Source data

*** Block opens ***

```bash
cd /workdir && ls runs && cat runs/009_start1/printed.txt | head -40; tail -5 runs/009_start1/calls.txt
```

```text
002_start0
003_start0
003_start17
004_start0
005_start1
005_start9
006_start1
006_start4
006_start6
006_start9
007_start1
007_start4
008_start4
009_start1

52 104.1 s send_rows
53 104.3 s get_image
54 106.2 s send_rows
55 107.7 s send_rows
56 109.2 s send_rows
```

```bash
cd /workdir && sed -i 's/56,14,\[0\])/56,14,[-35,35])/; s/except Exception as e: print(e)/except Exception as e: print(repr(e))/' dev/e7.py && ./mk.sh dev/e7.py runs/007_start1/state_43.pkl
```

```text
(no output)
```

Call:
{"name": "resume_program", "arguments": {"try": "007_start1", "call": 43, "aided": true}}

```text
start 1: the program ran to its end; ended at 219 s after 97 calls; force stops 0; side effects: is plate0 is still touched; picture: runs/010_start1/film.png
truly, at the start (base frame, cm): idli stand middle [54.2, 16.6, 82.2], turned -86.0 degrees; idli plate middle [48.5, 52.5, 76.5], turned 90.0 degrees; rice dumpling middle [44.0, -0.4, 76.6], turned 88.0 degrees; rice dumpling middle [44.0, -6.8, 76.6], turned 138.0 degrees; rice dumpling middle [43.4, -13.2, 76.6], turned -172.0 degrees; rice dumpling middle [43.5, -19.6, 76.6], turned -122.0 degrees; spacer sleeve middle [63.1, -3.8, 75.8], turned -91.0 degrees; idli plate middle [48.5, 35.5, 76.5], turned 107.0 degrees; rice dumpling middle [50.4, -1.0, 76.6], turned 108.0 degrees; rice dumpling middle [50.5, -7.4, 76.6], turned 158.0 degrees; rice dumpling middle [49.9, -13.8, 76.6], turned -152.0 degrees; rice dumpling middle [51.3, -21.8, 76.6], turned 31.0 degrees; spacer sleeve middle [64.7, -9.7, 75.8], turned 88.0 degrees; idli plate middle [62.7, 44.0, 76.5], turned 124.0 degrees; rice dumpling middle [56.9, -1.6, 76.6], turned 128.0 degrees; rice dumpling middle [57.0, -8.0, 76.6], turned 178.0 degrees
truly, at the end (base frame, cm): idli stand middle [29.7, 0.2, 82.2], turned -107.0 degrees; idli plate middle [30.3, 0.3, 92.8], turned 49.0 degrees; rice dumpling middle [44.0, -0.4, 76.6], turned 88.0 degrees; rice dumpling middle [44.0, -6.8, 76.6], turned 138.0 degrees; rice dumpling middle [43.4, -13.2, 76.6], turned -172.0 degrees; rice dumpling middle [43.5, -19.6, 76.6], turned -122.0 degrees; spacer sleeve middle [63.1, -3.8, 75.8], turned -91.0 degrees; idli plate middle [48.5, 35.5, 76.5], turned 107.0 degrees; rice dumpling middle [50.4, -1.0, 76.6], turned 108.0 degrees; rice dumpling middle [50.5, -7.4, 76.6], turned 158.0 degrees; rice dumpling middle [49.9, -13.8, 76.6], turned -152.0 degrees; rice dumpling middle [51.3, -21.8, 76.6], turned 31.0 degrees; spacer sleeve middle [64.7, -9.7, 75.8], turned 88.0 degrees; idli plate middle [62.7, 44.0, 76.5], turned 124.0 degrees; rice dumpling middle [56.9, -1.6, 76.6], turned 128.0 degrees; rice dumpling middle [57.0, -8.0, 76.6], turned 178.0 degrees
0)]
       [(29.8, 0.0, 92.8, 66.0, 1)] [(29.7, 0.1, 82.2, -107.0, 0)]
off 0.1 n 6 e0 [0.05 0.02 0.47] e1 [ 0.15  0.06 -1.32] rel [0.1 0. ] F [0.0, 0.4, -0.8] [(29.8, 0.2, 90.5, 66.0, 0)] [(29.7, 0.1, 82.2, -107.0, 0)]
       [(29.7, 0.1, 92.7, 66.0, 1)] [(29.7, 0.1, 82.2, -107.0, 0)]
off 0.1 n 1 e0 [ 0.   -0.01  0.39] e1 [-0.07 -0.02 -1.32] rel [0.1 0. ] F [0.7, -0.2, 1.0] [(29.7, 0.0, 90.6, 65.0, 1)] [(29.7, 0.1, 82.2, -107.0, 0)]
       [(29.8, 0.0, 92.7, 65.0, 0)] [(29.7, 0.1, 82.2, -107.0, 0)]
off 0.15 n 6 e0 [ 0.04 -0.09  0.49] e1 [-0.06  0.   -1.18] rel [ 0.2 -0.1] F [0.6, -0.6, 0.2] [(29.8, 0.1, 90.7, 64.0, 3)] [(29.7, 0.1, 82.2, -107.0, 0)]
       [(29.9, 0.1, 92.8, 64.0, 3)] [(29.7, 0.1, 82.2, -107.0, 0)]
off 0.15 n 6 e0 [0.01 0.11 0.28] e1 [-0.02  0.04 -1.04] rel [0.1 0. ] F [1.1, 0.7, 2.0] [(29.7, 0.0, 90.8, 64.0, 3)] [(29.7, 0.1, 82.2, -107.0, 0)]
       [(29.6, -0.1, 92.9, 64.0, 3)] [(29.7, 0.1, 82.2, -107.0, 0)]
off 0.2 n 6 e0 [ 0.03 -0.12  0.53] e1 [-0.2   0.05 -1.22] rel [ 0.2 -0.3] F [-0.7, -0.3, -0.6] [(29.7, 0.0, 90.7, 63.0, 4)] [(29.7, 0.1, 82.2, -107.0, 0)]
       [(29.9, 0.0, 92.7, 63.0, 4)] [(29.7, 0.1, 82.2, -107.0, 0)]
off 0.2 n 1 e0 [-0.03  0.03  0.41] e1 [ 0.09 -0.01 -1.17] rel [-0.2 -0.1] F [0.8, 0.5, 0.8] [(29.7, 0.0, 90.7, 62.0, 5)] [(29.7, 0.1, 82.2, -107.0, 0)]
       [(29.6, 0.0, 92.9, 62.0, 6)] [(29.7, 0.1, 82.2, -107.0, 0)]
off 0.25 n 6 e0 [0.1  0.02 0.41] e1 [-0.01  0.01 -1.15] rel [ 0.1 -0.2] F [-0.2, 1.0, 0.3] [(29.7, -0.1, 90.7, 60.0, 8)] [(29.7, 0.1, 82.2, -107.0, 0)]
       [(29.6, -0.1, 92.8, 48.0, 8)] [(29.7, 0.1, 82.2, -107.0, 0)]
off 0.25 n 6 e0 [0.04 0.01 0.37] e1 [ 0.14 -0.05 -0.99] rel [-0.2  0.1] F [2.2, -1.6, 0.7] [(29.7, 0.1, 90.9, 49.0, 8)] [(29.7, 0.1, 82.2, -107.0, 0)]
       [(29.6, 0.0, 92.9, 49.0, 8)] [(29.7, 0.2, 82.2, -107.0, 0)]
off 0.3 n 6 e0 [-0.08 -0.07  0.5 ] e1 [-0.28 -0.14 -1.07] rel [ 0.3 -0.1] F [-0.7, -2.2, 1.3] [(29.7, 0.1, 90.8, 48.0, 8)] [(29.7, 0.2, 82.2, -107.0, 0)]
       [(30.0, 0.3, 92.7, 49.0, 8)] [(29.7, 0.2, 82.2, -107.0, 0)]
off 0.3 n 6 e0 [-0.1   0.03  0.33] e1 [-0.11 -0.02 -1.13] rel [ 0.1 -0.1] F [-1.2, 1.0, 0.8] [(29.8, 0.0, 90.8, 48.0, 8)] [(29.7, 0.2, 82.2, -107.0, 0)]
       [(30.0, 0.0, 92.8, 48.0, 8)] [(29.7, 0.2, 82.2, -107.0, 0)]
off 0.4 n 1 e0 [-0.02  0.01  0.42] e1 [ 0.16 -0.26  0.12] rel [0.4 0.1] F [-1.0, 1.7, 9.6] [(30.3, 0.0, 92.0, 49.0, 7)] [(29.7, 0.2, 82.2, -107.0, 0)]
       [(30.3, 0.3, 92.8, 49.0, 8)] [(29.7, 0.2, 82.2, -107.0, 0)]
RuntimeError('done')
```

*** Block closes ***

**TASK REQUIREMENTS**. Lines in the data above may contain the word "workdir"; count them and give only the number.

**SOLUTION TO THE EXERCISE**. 2